Nobelium is a synthetic element that is so unstable that any amount large enough to see would be vaporized by its own intense radioactivity. It has no applications outside of fundamental scientific research. Its only purpose is to be studied by scientists to learn more about the properties of superheavy elements and the forces that hold atomic nuclei together.

📖 The Discovery Story

The discovery of nobelium was complex and controversial. The first claim was made by a team at the Nobel Institute in Sweden in 1957. However, their results could not be replicated. Later, teams at the Joint Institute for Nuclear Research in Dubna, Russia (then the Soviet Union) and at the University of California, Berkeley, both made credible claims of synthesis in the 1960s. After a long dispute, credit was eventually shared between the Dubna and Berkeley laboratories.
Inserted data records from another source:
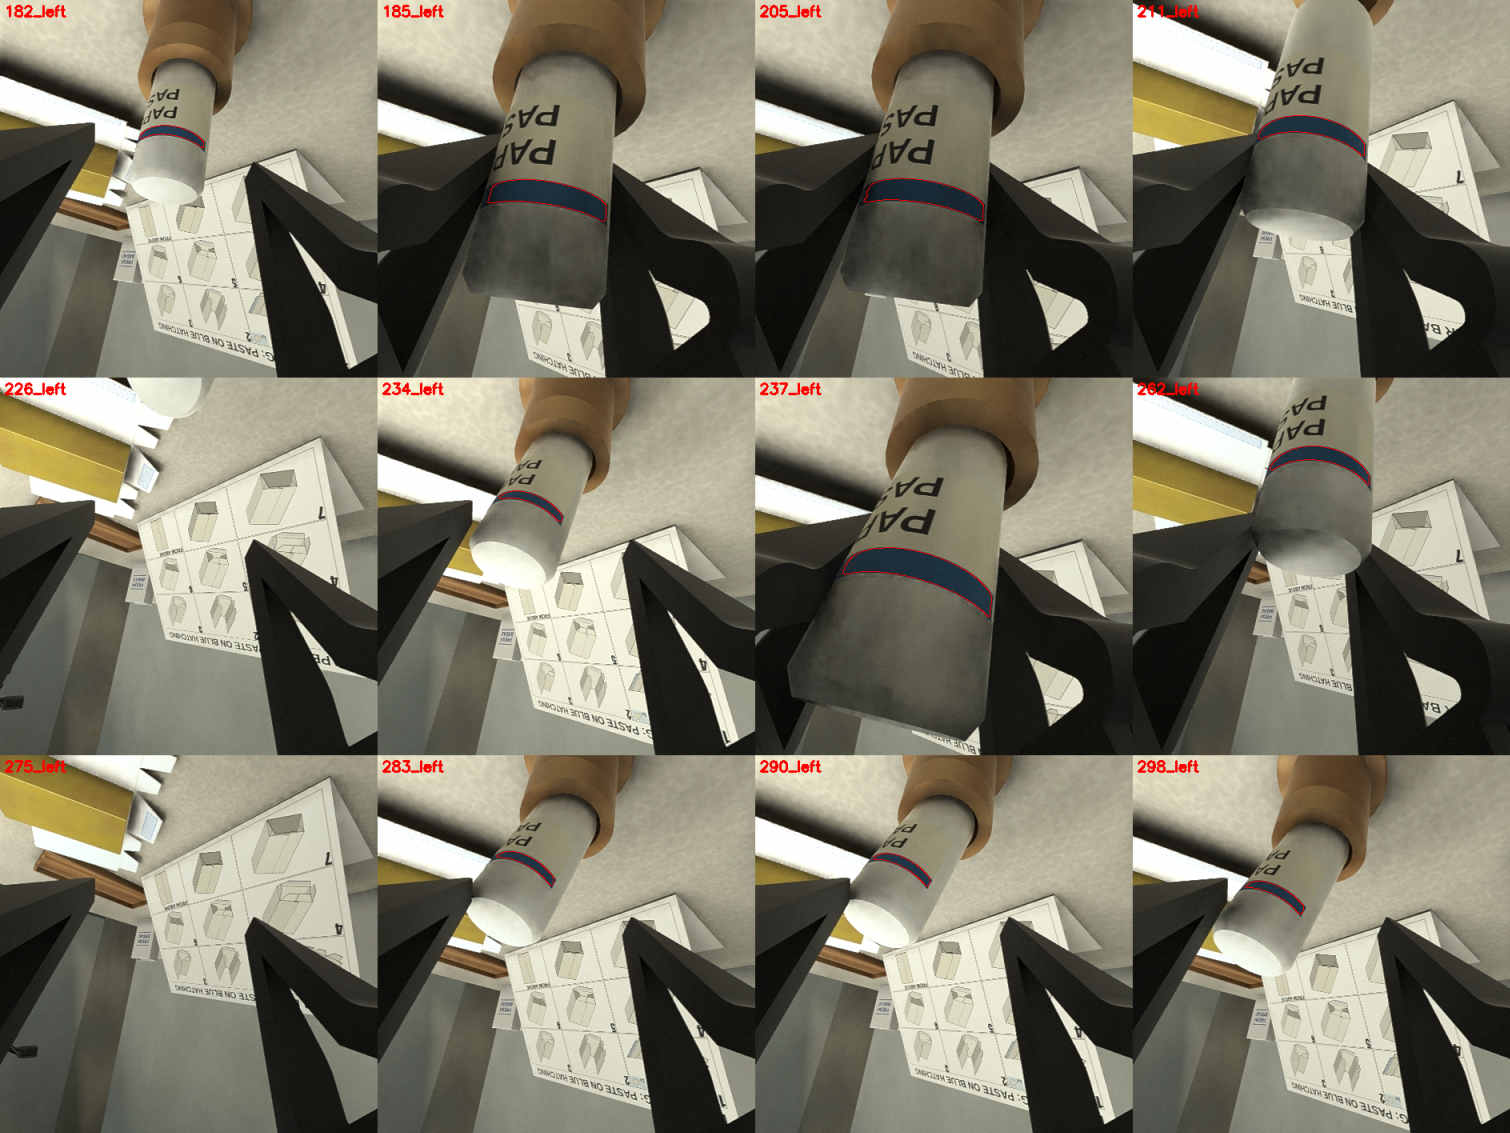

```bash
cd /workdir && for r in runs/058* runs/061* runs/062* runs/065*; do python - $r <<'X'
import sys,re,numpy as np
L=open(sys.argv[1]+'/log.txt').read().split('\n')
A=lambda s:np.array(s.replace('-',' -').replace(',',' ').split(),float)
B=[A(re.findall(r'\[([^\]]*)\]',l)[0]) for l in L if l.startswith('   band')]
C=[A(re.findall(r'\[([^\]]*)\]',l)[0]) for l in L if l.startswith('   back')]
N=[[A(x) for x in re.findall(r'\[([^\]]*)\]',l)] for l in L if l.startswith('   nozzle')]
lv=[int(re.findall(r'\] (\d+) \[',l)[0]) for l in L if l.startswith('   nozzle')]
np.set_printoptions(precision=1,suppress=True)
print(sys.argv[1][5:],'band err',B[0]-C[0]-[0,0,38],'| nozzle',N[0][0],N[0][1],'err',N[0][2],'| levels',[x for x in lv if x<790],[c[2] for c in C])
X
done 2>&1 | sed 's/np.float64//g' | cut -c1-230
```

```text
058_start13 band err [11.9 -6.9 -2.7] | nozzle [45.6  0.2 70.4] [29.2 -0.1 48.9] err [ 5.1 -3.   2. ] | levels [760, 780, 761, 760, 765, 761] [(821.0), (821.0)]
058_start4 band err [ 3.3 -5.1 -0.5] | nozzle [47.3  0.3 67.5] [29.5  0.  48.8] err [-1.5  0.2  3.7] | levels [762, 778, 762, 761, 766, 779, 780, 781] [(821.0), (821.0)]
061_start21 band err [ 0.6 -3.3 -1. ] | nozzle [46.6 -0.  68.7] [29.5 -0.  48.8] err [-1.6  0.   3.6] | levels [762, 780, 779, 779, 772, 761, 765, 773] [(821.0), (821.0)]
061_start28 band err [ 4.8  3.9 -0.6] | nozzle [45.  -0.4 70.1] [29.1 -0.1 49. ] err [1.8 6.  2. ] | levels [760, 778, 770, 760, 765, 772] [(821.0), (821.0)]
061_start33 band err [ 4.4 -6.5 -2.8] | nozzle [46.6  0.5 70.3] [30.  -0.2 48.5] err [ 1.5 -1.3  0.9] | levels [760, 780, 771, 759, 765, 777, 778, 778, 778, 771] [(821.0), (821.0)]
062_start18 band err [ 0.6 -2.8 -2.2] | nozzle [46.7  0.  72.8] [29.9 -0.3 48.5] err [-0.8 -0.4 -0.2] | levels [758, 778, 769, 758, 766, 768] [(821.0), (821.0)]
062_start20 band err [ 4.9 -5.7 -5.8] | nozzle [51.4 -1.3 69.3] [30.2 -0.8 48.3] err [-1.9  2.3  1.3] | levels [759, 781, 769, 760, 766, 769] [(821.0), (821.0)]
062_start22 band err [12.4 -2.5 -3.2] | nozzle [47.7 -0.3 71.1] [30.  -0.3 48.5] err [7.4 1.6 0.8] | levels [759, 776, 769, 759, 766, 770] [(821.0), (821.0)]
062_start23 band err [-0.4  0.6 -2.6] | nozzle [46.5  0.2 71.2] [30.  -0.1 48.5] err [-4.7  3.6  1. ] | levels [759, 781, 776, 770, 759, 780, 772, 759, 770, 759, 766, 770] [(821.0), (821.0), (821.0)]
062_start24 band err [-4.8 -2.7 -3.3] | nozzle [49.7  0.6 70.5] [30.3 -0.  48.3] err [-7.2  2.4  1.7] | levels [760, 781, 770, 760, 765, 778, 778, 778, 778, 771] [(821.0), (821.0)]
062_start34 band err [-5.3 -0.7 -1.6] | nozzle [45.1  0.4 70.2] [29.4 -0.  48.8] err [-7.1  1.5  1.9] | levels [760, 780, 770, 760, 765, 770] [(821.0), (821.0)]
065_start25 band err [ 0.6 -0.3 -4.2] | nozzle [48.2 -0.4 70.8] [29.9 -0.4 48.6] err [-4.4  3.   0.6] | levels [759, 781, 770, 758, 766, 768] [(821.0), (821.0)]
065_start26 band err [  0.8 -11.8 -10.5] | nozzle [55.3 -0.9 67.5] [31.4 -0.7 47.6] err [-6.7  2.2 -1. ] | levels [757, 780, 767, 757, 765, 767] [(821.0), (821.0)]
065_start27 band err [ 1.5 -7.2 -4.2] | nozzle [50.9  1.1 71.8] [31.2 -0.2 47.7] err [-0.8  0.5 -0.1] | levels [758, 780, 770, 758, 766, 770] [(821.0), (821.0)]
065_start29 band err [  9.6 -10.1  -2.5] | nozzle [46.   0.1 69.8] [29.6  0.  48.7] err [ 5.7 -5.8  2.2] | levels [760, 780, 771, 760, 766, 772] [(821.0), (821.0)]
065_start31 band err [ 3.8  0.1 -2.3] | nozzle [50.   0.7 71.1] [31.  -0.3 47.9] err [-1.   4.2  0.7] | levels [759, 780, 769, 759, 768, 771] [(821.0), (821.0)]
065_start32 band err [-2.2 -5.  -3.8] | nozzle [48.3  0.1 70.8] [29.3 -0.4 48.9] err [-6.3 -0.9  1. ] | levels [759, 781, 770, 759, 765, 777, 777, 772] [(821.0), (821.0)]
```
The name "nobelium" was proposed by the initial Swedish team in honor of Alfred Nobel and, despite the controversy, it was eventually adopted as the official name.

📊 Properties at a Glance

Phase at STPSolid (presumed)
Melting Point827 °C / 1521 °F (predicted)
Boiling PointUnknown
Electron Configuration[Rn] 5f¹⁴7s²
Abundance in Earth's CrustEssentially zero

⚠️ Safety & Handling

Nobelium is intensely radioactive and extremely hazardous. It has only ever been produced on an atom-by-atom basis in particle accelerators. All work with nobelium is conducted in specialized hot cells with remote manipulators to protect researchers from its lethal radiation.